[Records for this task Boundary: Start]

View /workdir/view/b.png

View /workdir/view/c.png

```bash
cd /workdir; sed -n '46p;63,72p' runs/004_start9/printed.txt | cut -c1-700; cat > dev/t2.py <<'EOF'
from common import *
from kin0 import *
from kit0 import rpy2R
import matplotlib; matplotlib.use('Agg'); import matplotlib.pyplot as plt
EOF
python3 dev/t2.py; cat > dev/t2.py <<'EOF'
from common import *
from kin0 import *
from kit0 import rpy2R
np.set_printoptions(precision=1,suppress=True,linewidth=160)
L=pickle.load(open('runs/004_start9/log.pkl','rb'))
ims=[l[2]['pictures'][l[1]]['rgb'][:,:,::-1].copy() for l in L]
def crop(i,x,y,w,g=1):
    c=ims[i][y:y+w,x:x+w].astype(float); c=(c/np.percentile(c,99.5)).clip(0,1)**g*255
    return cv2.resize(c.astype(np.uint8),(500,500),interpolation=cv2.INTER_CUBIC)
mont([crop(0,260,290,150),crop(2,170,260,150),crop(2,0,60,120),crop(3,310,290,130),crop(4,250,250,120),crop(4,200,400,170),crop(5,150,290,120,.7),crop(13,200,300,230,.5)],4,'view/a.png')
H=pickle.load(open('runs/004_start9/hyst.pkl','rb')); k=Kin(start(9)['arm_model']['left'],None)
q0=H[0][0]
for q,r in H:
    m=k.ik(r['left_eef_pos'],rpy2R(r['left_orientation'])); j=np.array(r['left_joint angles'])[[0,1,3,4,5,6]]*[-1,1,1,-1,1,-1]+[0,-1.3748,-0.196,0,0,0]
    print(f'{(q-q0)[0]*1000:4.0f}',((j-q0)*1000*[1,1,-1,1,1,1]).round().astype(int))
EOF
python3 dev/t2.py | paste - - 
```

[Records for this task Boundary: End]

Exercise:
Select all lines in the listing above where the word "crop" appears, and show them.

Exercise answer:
def crop(i,x,y,w,g=1):
mont([crop(0,260,290,150),crop(2,170,260,150),crop(2,0,60,120),crop(3,310,290,130),crop(4,250,250,120),crop(4,200,400,170),crop(5,150,290,120,.7),crop(13,200,300,230,.5)],4,'view/a.png')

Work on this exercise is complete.